Péter Antal, Telkes Gábor, Varga Marina, Járay Jeno
Semmelweis Egyetem, Altalános Orvostudományi Kar, Transzplantációs és Sebészeti Klinika, Budapest.
Orv Hetil. 2008 Dec 21;149(52):2463-70. doi: 10.1556/OH.2008.28509.
Cytomegalovirus (CMV) is a major pathogen of immunocompromised organ transplant patients. 80-90% of all transplant patients are infected by the virus; however, the incidence of CMV disease is 30-40%. Gastrointestinal CMV disease occurs in 10% of all transplants involving any part of the gastrointestinal tract.

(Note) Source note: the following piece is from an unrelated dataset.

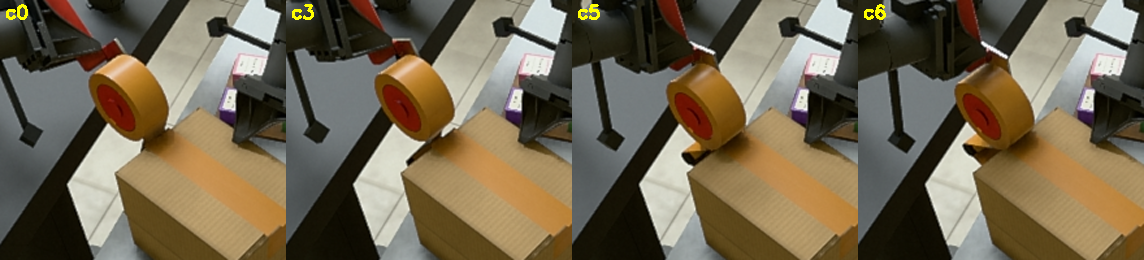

Mucosal injury, ulcerations, erosions, hemorrhage, gastrointestinal dysmotility, rarely gastrointestinal masses, perforations are the most common pathological findings of the CMV disease. The method of specific diagnostics is endoscopy with mucosal biopsy. The biopsy samples must be investigated histopathologically for specific cytomegalic cells with intranuclear ("owl's eye") and intracytoplasmatic inclusions. Different microbiological, immunohistochemical and molecular biological assays can be performed to detect CMV in the mucosa. In case of gastrointestinal CMV disease, both gastroenterological and antiviral treatment are needed by ganciclovir i.v. and/or valganciclovir orally. The prevention of the disease should be achieved by general prophylaxis in high-risk patients (oral valganciclovir, in special cases hyperimmune globulin), and by preemptive therapy using microbiological surveillance in middle-risk patients.
巨细胞病毒(CMV)是免疫功能低下的器官移植患者的主要病原体。所有移植患者中有80 - 90%受该病毒感染;然而,CMV疾病的发生率为30 - 40%。胃肠道CMV疾病发生于所有涉及胃肠道任何部位的移植手术中的10%。黏膜损伤、溃疡、糜烂、出血、胃肠动力障碍,极少出现胃肠道肿块、穿孔是CMV疾病最常见的病理表现。特异性诊断方法是内镜检查及黏膜活检。活检样本必须进行组织病理学检查,以查找具有核内(“猫头鹰眼”)和胞质内包涵体的特异性巨细胞。可进行不同的微生物学、免疫组织化学和分子生物学检测以在黏膜中检测CMV。对于胃肠道CMV疾病,需要通过静脉注射更昔洛韦和/或口服缬更昔洛韦进行胃肠病学治疗和抗病毒治疗。疾病的预防应通过对高危患者进行普遍预防(口服缬更昔洛韦,特殊情况下使用高效价免疫球蛋白),以及对中危患者采用微生物学监测进行抢先治疗来实现。